10. Horvat Hanut (Camino del Desfiladero)
En la ruta entre Jerusalén y el Mar Muerto, un desvío casi imperceptible conduce a uno de los miradores más dramáticos y desconocidos del Desierto de Judea. Horvat Hanut son las ruinas de una posada otomana, pero su verdadero tesoro es la vista panorámica del desfiladero del Wadi Murabba’at. El abismo se abre a tus pies en un despliegue de estratos geológicos y colores ocres.

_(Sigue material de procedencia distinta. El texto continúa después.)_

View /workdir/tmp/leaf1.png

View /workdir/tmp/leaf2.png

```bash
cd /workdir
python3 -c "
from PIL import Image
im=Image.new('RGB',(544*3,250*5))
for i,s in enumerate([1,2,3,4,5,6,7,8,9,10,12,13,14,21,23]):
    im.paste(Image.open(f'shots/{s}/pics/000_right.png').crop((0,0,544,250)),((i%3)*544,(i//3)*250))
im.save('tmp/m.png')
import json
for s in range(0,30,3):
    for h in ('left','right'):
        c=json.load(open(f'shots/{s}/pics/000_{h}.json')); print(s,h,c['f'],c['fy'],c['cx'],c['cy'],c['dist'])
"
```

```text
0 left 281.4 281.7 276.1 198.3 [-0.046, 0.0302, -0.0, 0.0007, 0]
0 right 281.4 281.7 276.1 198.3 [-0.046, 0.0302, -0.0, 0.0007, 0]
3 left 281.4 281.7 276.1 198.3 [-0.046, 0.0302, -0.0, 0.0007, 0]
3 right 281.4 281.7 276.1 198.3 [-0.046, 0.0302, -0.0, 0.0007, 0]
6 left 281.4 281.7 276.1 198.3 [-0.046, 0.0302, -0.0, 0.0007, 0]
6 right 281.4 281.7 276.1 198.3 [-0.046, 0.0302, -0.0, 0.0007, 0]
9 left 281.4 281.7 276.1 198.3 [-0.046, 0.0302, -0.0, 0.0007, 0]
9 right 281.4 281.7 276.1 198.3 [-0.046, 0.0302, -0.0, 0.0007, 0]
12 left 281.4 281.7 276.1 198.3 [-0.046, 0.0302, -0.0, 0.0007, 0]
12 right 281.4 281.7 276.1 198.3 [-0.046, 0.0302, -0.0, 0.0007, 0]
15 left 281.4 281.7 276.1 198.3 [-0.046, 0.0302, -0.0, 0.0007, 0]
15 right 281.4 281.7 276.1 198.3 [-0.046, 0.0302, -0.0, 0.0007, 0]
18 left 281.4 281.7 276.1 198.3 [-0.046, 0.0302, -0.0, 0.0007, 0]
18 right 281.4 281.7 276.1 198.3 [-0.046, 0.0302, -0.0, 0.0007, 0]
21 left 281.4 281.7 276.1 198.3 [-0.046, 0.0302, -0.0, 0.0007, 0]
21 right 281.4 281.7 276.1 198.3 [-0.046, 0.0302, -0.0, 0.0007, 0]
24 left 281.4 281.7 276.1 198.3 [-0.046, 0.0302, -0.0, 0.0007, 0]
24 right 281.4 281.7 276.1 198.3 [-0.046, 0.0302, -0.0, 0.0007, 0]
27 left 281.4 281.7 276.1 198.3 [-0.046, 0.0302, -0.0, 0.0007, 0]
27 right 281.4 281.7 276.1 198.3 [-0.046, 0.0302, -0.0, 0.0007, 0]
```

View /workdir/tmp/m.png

No hay barreras de seguridad pulidas ni centros de visitantes. Solo la inmensidad del desierto y el silencio abrumador. Es el lugar perfecto para contemplar el atardecer, cuando las sombras alargan las montañas y el paisaje se enciende en tonos rojos y dorados. Un recordatorio puro y austero de la belleza agreste de Israel, lejos de cualquier ruta turística establecida.
Conclusión
Israel es un país de capas, y sus lugares más escondidos son las gemas que esperan a los viajeros curiosos que van más allá de lo obvio. Desde monasterios colgantes en desfiladeros y ciudades nabateas olvidadas hasta grutas submarinas y bosques de esculturas, estos diez enclaves demuestran que la aventura y el descubrimiento están a la vuelta de la esquina. Cada uno ofrece una combinación única de historia, espiritualidad, naturaleza y, sobre todo, la paz que solo se encuentra lejos de las multitudes.
La próxima vez que planees un viaje a Tierra Santa, recuerda que su alma más auténtica a menudo reside en estos rincones secretos. Anímate a explorarlos y llevar contigo la memoria de una Israel íntima, sorprendente y profundamente memorable.